Outro exemplo: em um fim de semana, ouvi as entrevistas de oito escritores, no acervo do famoso Roda Viva, da TV Cultura, de São Paulo, disponibilizado no YouTube. São entrevistas situadas entre fins dos anos 80 e data bem recente. Entrei no universo, ou microcosmo instantâneo de figuras como Fernando Sabino (1923-2004), Millôr Fernandes (1923-2012), Rachel de Queiroz (1910-2003), Adélia Prado (1935), concluindo-se com Haroldo de Campos (1929-2003), Lygia Fagundes Teles (1923), João Ubaldo Ribeiro (1941-2014) e Ariano Suassuna (1927-2014).
Oh, glória! Foi uma espécie de congresso de escritores, organizado por mim, de forma caótica e aleatória. Cada um, com sua contribuição, situa a literatura brasileira situando-se a si mesmos nos campos do pensamento político, do cotidiano criador, das relações, dos causos engraçados, de vivências curiosas na raiz de suas experiências como escritores.
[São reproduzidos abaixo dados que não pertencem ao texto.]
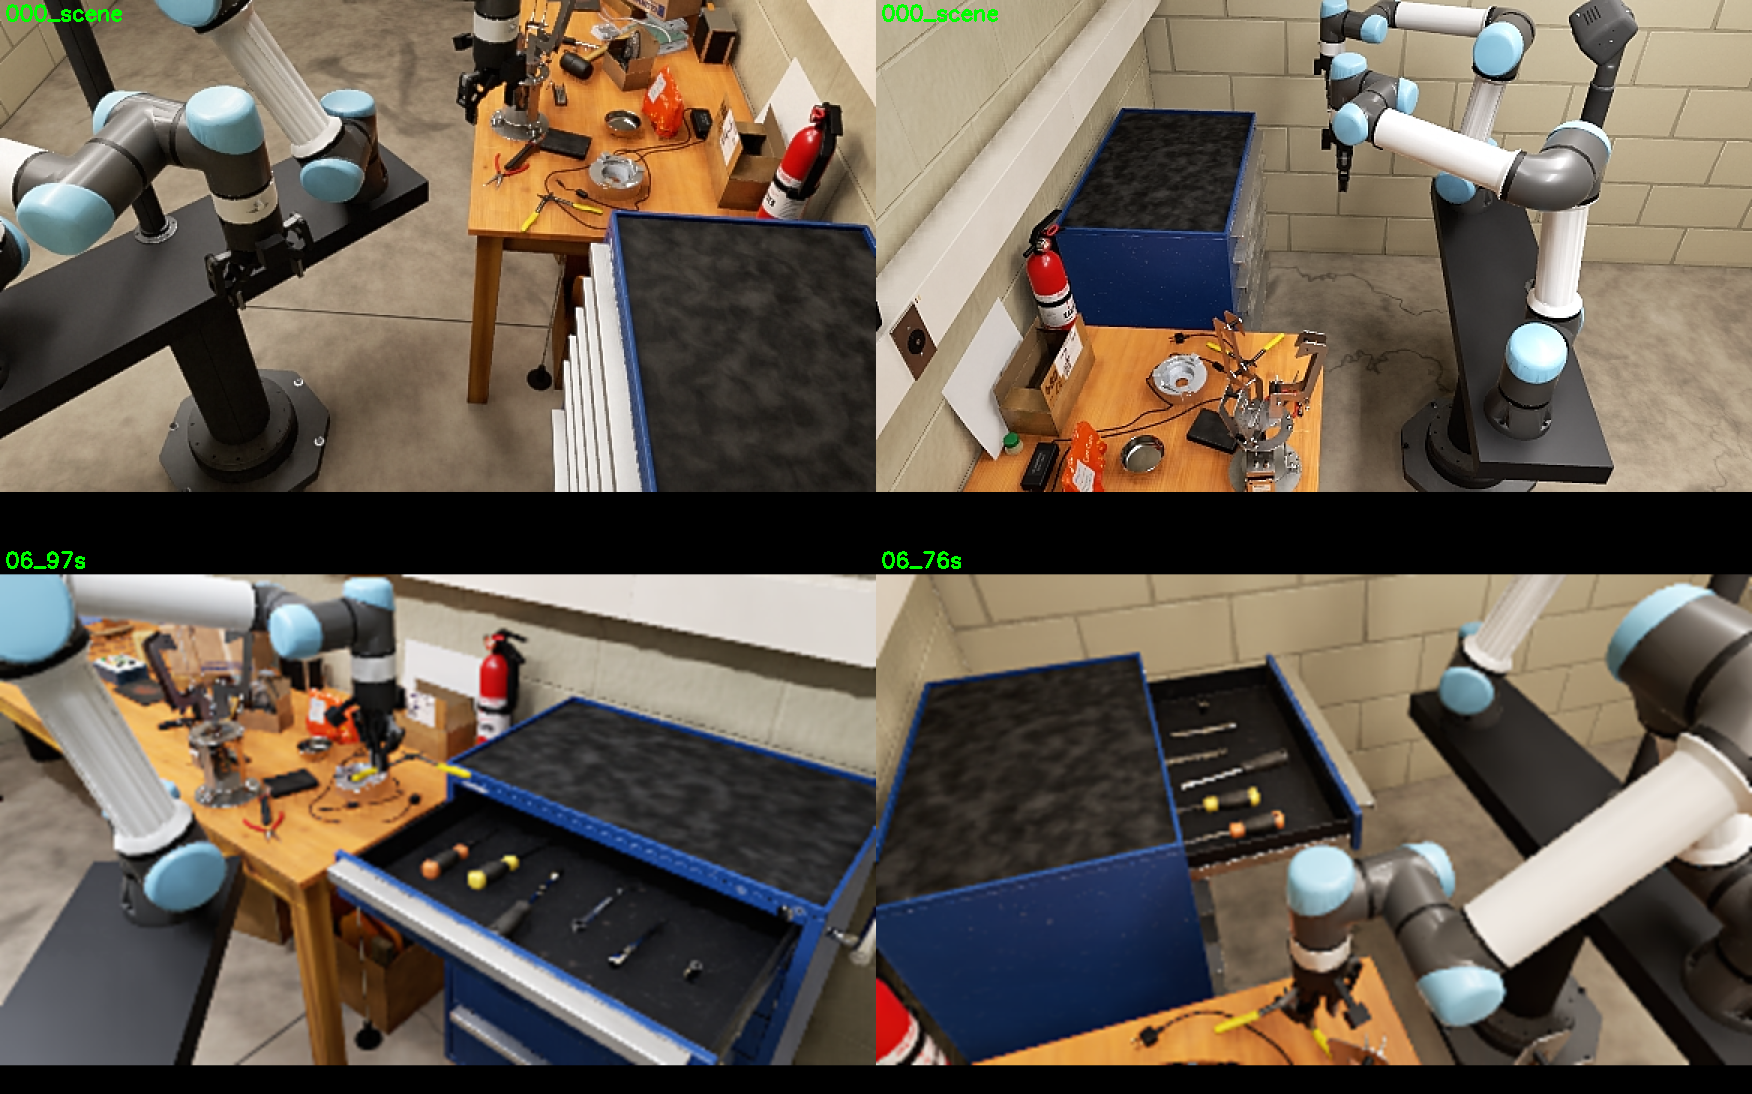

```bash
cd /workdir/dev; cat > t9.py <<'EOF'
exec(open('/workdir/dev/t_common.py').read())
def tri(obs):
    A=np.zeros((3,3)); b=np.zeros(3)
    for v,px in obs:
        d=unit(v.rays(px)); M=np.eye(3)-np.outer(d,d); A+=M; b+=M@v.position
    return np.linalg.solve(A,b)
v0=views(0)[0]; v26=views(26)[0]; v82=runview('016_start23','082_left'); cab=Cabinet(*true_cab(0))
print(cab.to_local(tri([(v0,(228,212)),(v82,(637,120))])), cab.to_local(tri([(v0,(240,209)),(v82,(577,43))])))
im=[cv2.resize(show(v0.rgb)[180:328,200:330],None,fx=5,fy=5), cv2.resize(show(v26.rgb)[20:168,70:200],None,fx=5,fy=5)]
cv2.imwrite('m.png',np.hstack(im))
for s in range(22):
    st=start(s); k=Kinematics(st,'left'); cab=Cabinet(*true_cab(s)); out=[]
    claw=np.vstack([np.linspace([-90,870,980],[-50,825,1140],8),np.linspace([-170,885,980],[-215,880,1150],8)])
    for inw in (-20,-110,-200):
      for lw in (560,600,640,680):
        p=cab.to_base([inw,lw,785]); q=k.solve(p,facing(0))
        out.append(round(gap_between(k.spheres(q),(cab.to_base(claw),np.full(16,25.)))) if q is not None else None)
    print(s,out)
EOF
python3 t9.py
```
Todas essas disposições de falar sobre literatura me reportaram nostalgicamente à minha época de estudante, anterior a esses últimos trinta anos, quando os meios de comunicação de massa eram mais distantes do mundo acadêmico, quando as tecnologias digitais ainda não existiam na forma como existem hoje.
Hoje, de que reclamam os estudantes, com esse mundo de coisas se oferecendo gratuitamente, e que exige apenas um esforço e um planejamento? Sim, planejamento, porque a internet tem vida própria e vai ela mesma orientando o navegante segundo um algoritmo inescrupuloso e conivente com a dispersão!
Apesar de muitos dos entrevistados terem vivido até recentemente, é interessantíssimo e inevitável comparar a época do registro das entrevistas com a atual. Na entrevista de Sabino, por exemplo, se deplora a ameaça de extinção do ministério da Cultura pelo então presidente Collor. Em outra, a jornalista e articulista Cora Ronai, que já era especialista em softwares, talvez não imaginasse o intenso desenvolvimento que a internet doméstica sofreria com a abundância dos aplicativos modernos disponíveis nos smartphones e que possibilitaria a total disponibilidade deste imenso repertório para todos os lugares do espaço. Haroldo de Campos, indagado sobre o futuro do livro em papel, foi otimista: este não desapareceria, mas viria acoplado a um dispositivo suplementar, a exemplo de um livro do roqueiro Arnaldo Antunes. Outros aspectos foram o exibicionismo de um vaidoso Millôr Fernandes, de um engraçado Sabino (a mais divertida das entrevistas), de uma despojada franqueza de Rachel de Queiróz, a de verbo mais fácil, afirmando, não a título de confissão, ter participado de conspiração contra o governo de Jango e que foi favorável ao golpe de 64, que ela chamava de revolução. O entrevistador Caio Fernando Abreu deixou claro nas suas perguntas o seu desagrado e constrangimento, e quase se criou um clima mais tenso entre os dois. Ao contrário, a entrevista com Lygia foi de completa amabilidade, com sequer um aspecto de sua obra revolucionária perscrutado. Outra coisa quase tensa foi a segurança com que Adélia argumentou o seu aparente e suposto antifeminismo ao colocar a mulher como segundo, depois do homem...
Esses e outros aspectos mais diretamente ligados ao meu interesse pelos depoimentos-testemunho valeram imensamente o esforço de me prostrar por mais de 12 horas diante da tela ou do áudio dos dispositivos, que usei em qualquer lugar e fazendo qualquer outra coisa.